Keezer interpolates a plugged-in nod to Miles Davis’ early ‘70s funk-jazz hit “On The Corner” in the middle section of his quirky, irreverent arrangement of Thelonious Monk’s “Brilliant Corners,” and then, over a drum'n'bass beat, uncorks a turbulent, precise piano solo that never strays far from the melody. He slows the pace on a highly reharmonized, phantasmagoric treatment of the oft-played American Songbook chestnut “All The Things You Are,” gradually building a steamy groove that propels a transition into Earth, Wind and Fire’s “Serpentine Fire.”

On the collaborations with Margot, Keezer touches on elements of love, longing and desire. As an example, consider how Keezer’s nuanced touch complements Margot as they navigate the ascendant arc of “Red Leaf,” an elegiac, affirmative song on which he collaborated with author Michael Perry, a fellow Wisconsin native. Piano and voice achieve an uncanny mind-meld on the co-composed “You Stay With Me” — Margot projects her magnificent contralto to equally compelling effect both when conveying her tender, sensuous lyric and then improvising in dialogue with the piano during the latter section. They also co-wrote the percolating “Guanajuato” (named for the Central Mexican city where they performed a duo concert several years ago), on which the protagonists engage in a protracted, intuitive musical conversation.

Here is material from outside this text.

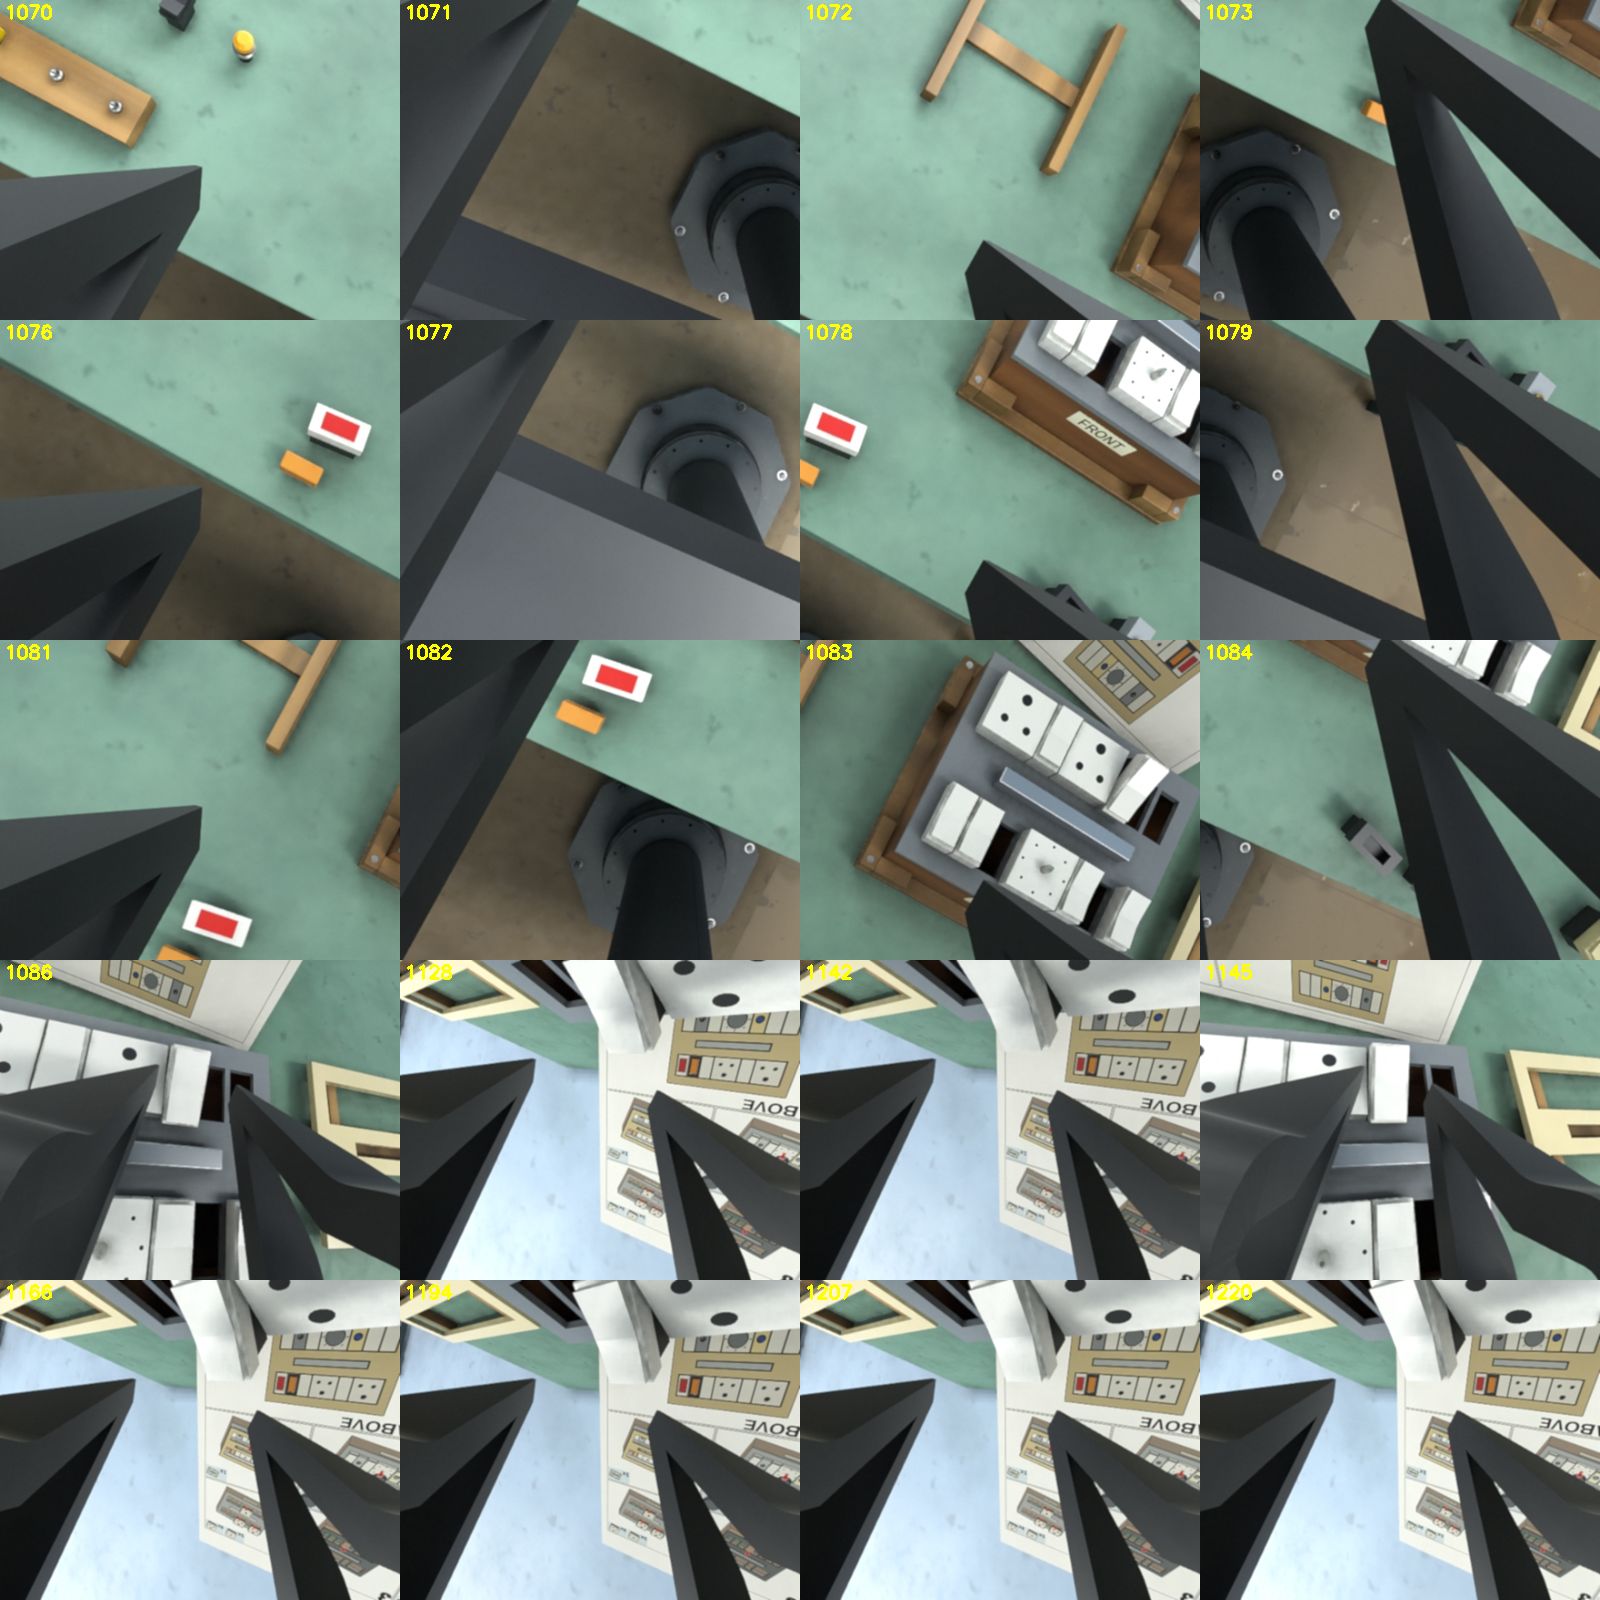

“Writing music together with someone is relatively new for me,” Keezer says. “I’ve always been fiercely autonomous as a composer. But I’m at a place now where collaborating is highly productive and rejuvenating.”

Keezer credits the “direct influence” of singer-pianist Shirley Horn on the way he and Margot — complemented by poignant strings — stretch out the tempo and find space between the beats on the title track (a 1988 song by composer Michel Legrand and lyricists Alan and Marilyn Bergman). He describes their duo on “The First Time Ever I Saw Your Face” as “another chance to explore how much space is possible in music.

“I feel this is my most mature album,” Keezer says. “At least one definition of what it might mean to be mature was to feel I didn’t have to fill up all the space. I learned that lesson playing with people like Jim Hall, who continually, night after night, would ask me to play less and less.”

In everything that he plays herein, Keezer refracts lessons gleaned during the first decade of his career on stints with Art Blakey and the Jazz Messengers, and combos led by Art Farmer, Benny Golson and J.J. Johnson, and the end-of-the-‘90s Ray Brown Trio. On his own early recordings, Keezer convened modern masters like Steve Nelson, Bill Pierce, Donald Harrison, Joshua Redman, Charnett Moffett, Victor Lewis and Billy Higgins to navigate his challenging compositions.

“When I got to New York in the late ’80s, it was the clear mission of the pianists there to play strong and hard, to give it up a thousand percent every time,” Keezer says, summing up his animating principle. “Bands don’t play like that anymore. Music has to change and that’s fine. But even though I’ve lived in California for almost 20 years, I’m coming out of that late ’80s New York piano style for sure.

“I’m not trying to be anything other than just who I am as a musician. I’m comfortable with it. I don’t mean comfortable in the sense of resting on my laurels, or that I’m not interested in improving. I always want to get better. But this feels like the best piano playing I’ve done on record. I think it’s my best album to date.”